In addition, lost access to LGBTQ+ spaces were further compounded from living with non-affirming, often unsupportive family in an effort to avoid homelessness during lockdown periods (Paceley et al., 2021). In instances where no loss of connection was experienced, some LGBTQ+ people attributed this absence to their privileged positioning as ‘largely white, middle-class men, who most likely had access to available resources to remain ‘safe’ during COVID-19 restrictions’ (Philpot et al., 2021, p. 6), thus shedding light on the intersectionality between sexuality, gender identity, class and culture in shaping LGBTQ+ community connection during the pandemic. The worry over the threat of losing such connection, nonetheless, was felt even in such privilege.
Theme 4: Loss of Physical and Mental Health Supports
The loss of physical and mental health supports was reported across four articles (Fish et al., 2020; Hoyt et al., 2021; Jones et al., 2021; Paceley et al., 2021). This theme relates to the loss of formal supports normally accessed in-person via school welfare services, medical clinics, and mental health services. While some of the services became accessible via telehealth arrangements, this online access was for some an additional barrier to fostering positive health and wellbeing during the COVID-19 pandemic as privacy at home was not guaranteed. For example, in Fish et al.’s (2020) article, LGBTQ+ youth in the USA described hesitancy in utilising telehealth services out of fear that their unsupportive parents would overhear their conversations with the therapists.
For the LGBTQ+ young adults in Hoyt et al.’s (2021) article, the loss of access to mental health services delivered via USA college-based programmes was exacerbated by, as one lesbian participant stated, having to ‘leave all my support at school and come back to a homophobic household where I have to remain in the closet’ (p. 6). As such, there was a subsequent loss of connection with ‘supportive, affirming, and trusted mentors and friends’ (Paceley et al., 2021, p. 10). In instances where access to formal telehealth community support was possible in lieu of in-person support, barriers to engagement included ‘timely referral to the services was low due to an overwhelmed system’ (Jones et al., 2021, p. 9). For the young trans and gender diverse people in Jones et al.’s (2021) article, this barrier meant lost access to gender-affirming medical services and interventions (e.g., gender-affirmation hormone treatment and surgery). This loss was additional to lost access to non-medical gender-affirming interventions (e.g., haircuts) crucial for authentic gender expression and maintaining overall mental health and wellbeing.
Theme 5: Loss of LGBTQ+ Identity Authenticity, Affirmation and Visibility
The loss of LGBTQ+ identity authenticity, affirmation and visibility were reported across six articles (Brownstone et al., 2021; Cerezo et al., 2021; Dunlop et al., 2021; Jaspal, 2021; Jones et al., 2021; Sharma & Subramanyam, 2020). This theme was perhaps the most significant in that it appeared that the culmination of the losses in the other themes, created a sense of loss of LGBTQ+ identity authenticity, affirmation and visibility.

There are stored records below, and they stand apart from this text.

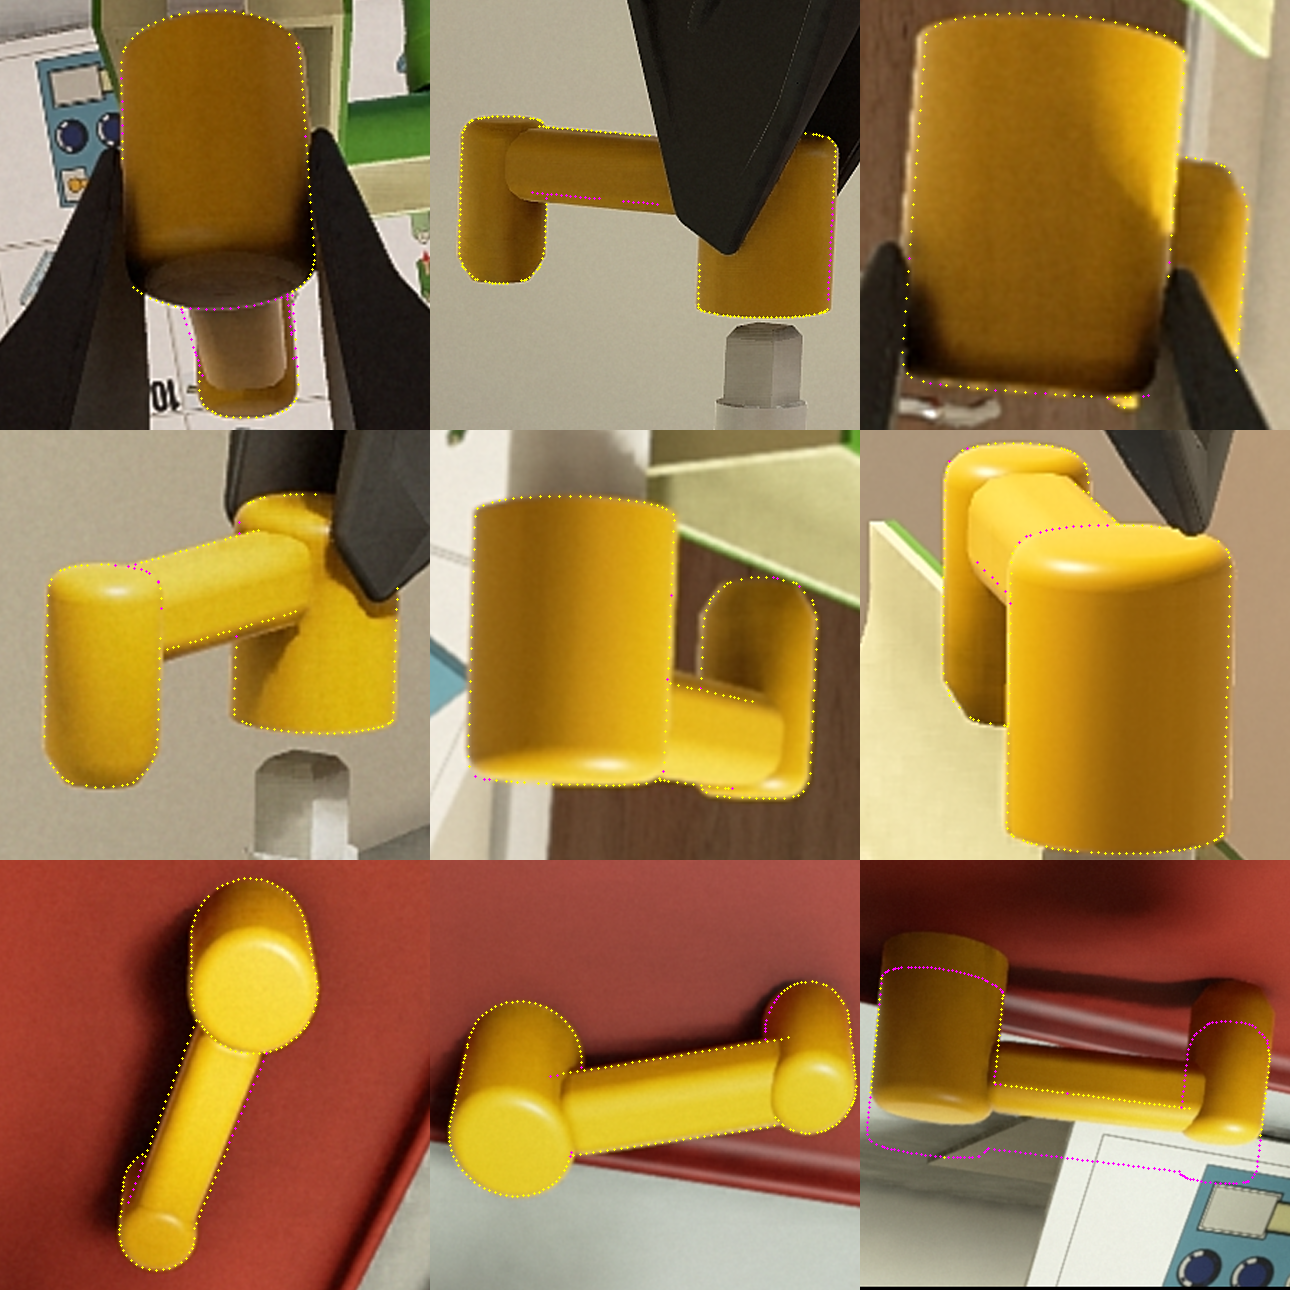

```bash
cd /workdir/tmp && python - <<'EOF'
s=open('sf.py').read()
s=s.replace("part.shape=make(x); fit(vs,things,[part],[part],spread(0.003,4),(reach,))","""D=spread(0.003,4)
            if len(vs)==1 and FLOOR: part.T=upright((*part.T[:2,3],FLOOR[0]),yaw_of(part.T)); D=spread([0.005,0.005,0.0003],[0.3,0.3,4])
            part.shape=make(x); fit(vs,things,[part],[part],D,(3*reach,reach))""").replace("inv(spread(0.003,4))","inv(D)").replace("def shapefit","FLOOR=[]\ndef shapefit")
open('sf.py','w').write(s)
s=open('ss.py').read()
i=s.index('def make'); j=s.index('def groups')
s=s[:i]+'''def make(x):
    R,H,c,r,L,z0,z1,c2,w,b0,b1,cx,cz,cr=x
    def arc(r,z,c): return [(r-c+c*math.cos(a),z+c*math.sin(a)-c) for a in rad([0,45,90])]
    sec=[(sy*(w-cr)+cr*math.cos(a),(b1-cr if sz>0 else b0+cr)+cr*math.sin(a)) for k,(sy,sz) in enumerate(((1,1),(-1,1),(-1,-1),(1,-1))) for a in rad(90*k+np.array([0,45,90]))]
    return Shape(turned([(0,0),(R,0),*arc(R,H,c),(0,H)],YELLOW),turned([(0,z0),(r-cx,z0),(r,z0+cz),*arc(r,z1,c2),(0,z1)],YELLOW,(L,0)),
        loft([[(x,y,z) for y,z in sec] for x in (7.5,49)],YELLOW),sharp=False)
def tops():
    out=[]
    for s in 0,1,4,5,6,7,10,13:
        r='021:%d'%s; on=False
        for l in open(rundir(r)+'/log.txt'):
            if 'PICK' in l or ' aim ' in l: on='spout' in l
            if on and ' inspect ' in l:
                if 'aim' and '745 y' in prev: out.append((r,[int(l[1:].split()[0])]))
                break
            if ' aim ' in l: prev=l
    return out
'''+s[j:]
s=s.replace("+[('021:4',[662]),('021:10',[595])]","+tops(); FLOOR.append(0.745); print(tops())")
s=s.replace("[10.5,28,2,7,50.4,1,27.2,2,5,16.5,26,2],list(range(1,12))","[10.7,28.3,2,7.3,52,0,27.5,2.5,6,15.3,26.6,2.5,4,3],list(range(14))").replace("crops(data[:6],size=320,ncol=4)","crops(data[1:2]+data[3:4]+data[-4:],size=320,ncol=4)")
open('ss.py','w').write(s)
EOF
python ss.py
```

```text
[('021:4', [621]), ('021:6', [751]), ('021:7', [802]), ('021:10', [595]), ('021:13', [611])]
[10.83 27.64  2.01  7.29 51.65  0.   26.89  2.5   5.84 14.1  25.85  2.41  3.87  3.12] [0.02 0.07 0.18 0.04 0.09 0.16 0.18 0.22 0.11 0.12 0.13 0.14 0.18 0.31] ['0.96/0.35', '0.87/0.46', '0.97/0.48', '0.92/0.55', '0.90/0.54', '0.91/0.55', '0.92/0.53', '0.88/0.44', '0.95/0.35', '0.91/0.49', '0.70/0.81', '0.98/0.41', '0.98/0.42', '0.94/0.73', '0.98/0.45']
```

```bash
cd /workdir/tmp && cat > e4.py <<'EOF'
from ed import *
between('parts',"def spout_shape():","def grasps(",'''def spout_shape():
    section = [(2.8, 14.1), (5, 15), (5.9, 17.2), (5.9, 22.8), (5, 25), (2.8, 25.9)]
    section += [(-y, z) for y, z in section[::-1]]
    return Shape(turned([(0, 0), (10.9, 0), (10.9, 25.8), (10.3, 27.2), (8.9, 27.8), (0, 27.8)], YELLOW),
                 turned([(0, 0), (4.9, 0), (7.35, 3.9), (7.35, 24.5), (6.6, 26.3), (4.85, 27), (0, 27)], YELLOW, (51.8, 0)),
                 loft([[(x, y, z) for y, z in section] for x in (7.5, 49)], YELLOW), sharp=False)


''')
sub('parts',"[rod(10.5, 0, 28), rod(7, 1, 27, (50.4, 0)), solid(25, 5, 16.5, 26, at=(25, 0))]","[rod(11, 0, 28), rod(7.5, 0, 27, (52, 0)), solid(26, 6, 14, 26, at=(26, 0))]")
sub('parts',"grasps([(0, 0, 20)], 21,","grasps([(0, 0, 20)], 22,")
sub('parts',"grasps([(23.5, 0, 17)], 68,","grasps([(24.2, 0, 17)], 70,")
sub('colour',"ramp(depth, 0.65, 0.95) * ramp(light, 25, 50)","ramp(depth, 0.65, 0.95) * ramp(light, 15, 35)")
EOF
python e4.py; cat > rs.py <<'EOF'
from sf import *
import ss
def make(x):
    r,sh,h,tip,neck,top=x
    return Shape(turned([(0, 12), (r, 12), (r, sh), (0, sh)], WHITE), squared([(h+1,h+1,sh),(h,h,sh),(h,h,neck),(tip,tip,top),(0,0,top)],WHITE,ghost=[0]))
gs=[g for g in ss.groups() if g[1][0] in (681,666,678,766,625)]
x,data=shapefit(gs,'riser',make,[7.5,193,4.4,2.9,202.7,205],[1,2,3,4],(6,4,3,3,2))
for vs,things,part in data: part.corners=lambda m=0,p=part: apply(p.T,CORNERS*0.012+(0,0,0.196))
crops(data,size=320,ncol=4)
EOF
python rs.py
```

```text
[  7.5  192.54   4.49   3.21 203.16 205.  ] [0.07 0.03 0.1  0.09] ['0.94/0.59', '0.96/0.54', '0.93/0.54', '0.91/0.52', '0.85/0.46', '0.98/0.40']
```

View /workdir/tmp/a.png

For example, participants who were forced to disconnect from their LGBTQ+ family kinships (i.e., Theme 3) and live in the family home with unsupportive, queerphobic parents resulted the loss of identity authenticity from having to conceal their LGBTQ+ selves from their loved ones to remain safe (Brownstone et al., 2021; Jaspal, 2021; Sharma & Subramanyam, 2020). At times, living in this way combined with living in a largely unaccepting society felt like a suffocating cage, as one LGBTQ+ adult in India expressed: … spending time with family when you are not open, was already like a cage, with family having lot of expectations and along with societal pressures and humiliations. Closing in (being confined to) a non-accepting society and with high-in-expectation family members is destroying my mental health in COVID-19 times. I want to go away from this Society and breathe in fresh air once again where I will not be judged for how I was born. (Sharma & Subramanyam, 2020, p. 13)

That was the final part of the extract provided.